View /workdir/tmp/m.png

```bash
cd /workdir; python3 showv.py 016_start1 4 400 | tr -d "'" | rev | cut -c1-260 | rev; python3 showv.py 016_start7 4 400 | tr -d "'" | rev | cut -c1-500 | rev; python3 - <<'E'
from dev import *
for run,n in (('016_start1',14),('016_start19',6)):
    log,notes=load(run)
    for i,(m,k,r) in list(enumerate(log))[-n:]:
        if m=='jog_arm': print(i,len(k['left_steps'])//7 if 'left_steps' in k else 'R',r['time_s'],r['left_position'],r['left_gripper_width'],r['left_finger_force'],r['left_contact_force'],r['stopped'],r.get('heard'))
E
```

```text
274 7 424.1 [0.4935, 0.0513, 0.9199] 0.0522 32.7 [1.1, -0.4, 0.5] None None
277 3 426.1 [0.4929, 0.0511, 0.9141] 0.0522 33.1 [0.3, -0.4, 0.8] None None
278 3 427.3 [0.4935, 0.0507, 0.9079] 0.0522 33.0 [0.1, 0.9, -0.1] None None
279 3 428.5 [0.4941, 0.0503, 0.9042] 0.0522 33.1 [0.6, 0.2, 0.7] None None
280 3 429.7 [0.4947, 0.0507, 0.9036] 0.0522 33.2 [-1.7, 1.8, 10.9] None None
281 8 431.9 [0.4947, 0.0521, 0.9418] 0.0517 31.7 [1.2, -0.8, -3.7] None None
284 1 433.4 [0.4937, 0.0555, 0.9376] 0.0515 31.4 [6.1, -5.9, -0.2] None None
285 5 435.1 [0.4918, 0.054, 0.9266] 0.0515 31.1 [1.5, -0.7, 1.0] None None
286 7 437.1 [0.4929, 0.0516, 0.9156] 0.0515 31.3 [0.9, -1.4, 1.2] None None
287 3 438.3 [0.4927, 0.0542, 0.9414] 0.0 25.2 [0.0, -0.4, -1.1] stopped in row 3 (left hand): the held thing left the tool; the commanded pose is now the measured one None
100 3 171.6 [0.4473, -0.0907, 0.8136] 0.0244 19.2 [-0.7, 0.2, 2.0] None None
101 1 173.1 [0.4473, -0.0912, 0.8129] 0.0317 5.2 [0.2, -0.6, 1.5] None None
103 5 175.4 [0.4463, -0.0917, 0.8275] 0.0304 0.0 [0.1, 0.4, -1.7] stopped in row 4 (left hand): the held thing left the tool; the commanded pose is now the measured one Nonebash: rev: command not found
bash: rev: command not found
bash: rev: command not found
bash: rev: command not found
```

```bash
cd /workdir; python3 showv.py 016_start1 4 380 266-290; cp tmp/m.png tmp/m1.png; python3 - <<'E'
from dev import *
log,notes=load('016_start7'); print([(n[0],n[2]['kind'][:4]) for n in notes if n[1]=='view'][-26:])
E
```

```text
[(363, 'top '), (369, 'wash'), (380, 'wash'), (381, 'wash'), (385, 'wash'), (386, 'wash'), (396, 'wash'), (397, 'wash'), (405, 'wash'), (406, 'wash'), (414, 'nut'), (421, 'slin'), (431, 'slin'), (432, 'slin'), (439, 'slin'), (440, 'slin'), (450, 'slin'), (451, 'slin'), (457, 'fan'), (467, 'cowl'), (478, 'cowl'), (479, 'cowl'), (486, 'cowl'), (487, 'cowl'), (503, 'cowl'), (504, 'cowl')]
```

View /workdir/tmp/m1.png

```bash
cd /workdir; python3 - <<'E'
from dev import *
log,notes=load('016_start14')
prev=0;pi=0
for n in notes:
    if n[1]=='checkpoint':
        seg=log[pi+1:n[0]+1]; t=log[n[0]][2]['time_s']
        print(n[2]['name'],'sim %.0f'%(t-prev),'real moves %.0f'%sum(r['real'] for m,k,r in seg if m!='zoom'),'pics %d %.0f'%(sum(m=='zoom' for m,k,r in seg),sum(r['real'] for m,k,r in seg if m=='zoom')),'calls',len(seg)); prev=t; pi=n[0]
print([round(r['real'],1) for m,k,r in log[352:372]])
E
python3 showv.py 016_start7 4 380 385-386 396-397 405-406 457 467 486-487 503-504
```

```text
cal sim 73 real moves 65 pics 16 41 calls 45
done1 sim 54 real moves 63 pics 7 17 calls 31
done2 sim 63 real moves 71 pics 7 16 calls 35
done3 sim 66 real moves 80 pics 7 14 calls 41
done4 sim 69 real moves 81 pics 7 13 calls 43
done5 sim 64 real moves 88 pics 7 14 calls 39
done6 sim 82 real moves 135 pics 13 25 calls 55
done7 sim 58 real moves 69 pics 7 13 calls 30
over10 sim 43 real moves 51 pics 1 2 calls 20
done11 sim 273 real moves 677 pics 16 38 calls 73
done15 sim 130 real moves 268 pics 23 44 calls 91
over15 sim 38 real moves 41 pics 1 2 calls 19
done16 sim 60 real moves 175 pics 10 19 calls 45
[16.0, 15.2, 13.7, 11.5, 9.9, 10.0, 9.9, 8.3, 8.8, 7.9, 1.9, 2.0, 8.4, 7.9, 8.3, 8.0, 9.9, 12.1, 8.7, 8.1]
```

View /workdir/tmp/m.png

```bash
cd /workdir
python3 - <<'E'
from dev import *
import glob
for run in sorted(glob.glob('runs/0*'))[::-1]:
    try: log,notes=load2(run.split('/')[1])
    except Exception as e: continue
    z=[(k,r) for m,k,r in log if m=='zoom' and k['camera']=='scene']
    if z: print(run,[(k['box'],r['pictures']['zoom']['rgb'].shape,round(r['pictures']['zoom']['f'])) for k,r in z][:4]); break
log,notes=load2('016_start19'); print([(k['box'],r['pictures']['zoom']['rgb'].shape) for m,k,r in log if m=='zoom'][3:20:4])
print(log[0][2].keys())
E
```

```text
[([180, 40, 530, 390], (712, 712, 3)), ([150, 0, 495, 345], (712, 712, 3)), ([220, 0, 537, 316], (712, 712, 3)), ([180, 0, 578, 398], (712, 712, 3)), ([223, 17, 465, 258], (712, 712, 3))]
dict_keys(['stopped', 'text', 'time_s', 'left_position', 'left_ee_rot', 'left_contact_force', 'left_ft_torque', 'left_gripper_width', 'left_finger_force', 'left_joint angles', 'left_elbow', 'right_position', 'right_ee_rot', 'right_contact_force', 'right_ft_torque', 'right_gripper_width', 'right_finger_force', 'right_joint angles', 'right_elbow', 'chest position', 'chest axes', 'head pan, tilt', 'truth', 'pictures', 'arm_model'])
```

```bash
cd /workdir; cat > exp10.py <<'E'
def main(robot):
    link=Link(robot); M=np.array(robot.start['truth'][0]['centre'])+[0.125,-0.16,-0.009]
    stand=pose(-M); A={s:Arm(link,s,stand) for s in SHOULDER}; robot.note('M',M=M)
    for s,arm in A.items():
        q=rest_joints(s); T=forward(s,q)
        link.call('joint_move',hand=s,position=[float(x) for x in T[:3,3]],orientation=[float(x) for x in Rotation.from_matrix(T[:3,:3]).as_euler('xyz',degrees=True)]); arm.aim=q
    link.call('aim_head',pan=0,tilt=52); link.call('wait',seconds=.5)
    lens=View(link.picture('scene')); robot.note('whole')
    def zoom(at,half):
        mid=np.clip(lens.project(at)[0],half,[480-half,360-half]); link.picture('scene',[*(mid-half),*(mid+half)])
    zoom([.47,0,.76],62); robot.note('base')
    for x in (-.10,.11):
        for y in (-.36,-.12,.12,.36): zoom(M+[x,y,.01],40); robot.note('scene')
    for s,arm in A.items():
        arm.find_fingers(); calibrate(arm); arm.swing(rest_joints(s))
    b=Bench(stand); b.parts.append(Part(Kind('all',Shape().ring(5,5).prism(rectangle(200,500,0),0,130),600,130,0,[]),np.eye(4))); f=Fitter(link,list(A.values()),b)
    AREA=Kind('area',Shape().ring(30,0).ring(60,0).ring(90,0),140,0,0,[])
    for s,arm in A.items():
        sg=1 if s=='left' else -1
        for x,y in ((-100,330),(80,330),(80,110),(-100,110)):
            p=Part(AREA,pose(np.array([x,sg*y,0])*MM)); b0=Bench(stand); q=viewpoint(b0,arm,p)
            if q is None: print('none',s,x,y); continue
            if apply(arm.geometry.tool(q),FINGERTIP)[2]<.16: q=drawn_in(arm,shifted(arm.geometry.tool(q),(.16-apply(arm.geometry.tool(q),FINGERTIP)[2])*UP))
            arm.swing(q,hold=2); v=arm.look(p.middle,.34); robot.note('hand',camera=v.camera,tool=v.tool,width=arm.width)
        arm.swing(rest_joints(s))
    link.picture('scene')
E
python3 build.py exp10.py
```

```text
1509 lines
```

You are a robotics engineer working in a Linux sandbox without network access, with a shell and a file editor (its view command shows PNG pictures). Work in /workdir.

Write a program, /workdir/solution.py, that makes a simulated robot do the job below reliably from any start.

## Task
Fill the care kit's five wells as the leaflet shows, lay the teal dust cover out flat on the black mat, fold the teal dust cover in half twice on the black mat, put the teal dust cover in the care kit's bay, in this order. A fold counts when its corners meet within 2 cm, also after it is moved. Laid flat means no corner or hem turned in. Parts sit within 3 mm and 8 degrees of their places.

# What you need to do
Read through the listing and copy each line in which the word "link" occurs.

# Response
    link=Link(robot); M=np.array(robot.start['truth'][0]['centre'])+[0.125,-0.16,-0.009]
    stand=pose(-M); A={s:Arm(link,s,stand) for s in SHOULDER}; robot.note('M',M=M)
        link.call('joint_move',hand=s,position=[float(x) for x in T[:3,3]],orientation=[float(x) for x in Rotation.from_matrix(T[:3,:3]).as_euler('xyz',degrees=True)]); arm.aim=q
    link.call('aim_head',pan=0,tilt=52); link.call('wait',seconds=.5)
    lens=View(link.picture('scene')); robot.note('whole')
        mid=np.clip(lens.project(at)[0],half,[480-half,360-half]); link.picture('scene',[*(mid-half),*(mid+half)])
    b=Bench(stand); b.parts.append(Part(Kind('all',Shape().ring(5,5).prism(rectangle(200,500,0),0,130),600,130,0,[]),np.eye(4))); f=Fitter(link,list(A.values()),b)
    link.picture('scene')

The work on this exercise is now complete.